ニュースの要点と背景
タイ民間航空局(CAAT)が、航空旅客を対象としたモバイルバッテリー(充電式電源バンク)に関する新規則を正式に発表した。内容はシンプルに言えば「容量制限の設定」と「受託手荷物への収納禁止」という2本柱だが、この規制が導入された背景には航空安全上の深刻な懸念が存在する。
モバイルバッテリーに使用されるリチウムイオン電池は、衝撃や高温・加圧環境にさらされると発火・爆発を引き起こすリスクがある。貨物室に預けられた荷物は乗客の目が届かない場所に収納されるため、万が一発火した際の初期対応が極めて困難だ。世界各地の航空機火災インシデントの報告を受け、国際航空運送協会(IATA)や各国の航空当局がリチウム電池に関する規制を強化してきた流れの中で、タイもついに具体的な国内ルールを明文化した形となる。
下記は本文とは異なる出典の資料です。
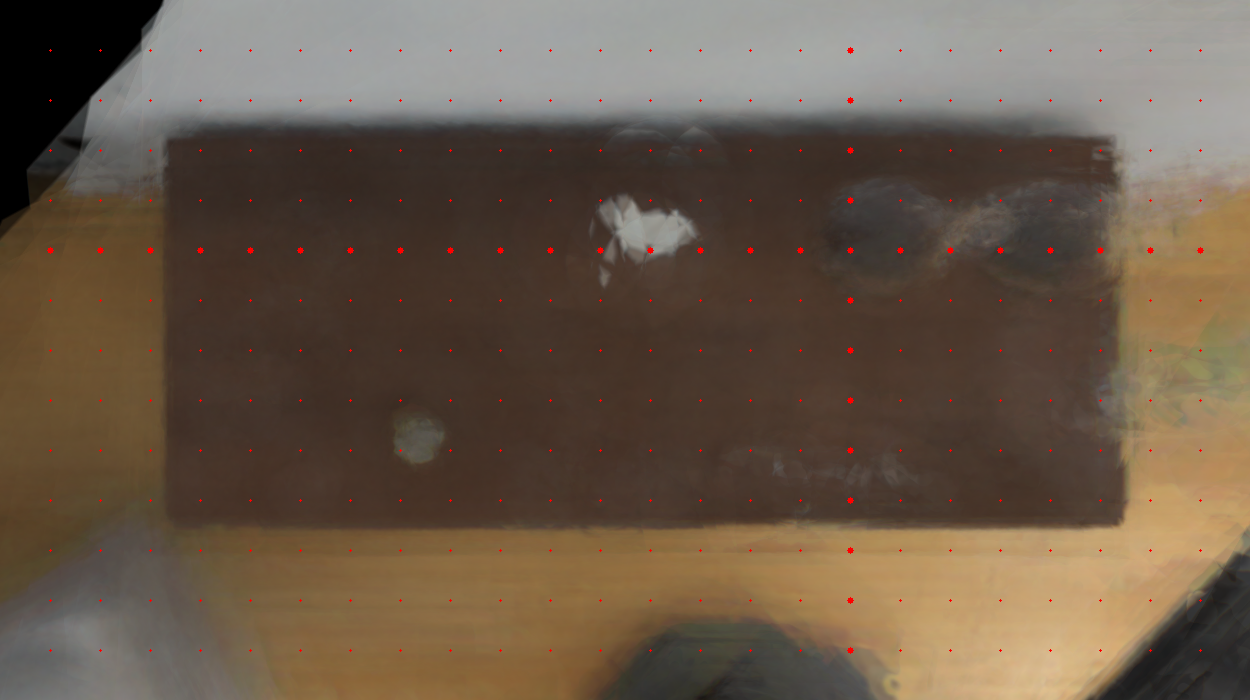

この規制はタイ発着のすべてのフライトに適用されるため、バンコクのスワンナプーム空港やドンムアン空港、プーケット国際空港、チェンマイ国際空港など、タイ国内の全空港を利用する旅行者・ノマドワーカー全員が対象となる。「知らなかった」では済まされない類のルール変更なので、渡航前にしっかり頭に入れておくことが必須だ。
旅行者・ノマドワーカーへの具体的な影響
まず最も重要なポイントから整理しよう。新規則ではモバイルバッテリーは受託手荷物(チェックイン荷物)への収納が全面的に禁止となり、必ず機内持ち込み手荷物として携行しなければならない。これはすでに多くの国際線で一般的なルールだが、タイ国内線も含めて正式に規制が明文化されたことで、今後は空港での手荷物検査が厳格化される可能性が高い。
容量制限については、一般的な基準として100Wh以下のバッテリーは追加申請なしで持ち込み可能、100Whを超え160Wh以下のものは航空会社の事前承認が必要、そして160Whを超える大容量バッテリーは原則として航空機への持ち込み自体が認められない。
ここで「Wh(ワット時)ってどう計算するの?」と思う読者も多いはず。計算式は「容量(mAh)× 電圧(V)÷ 1000」で求められる。一般的に市販されている10,000mAhのモバイルバッテリーは約37Wh、20,000mAhのものでも約74Whとなるため、市販の標準的なモバイルバッテリーであれば多くの場合100Wh以内に収まるが、ラップトップ用の大容量バッテリーパックや業務用の充電器は要注意だ。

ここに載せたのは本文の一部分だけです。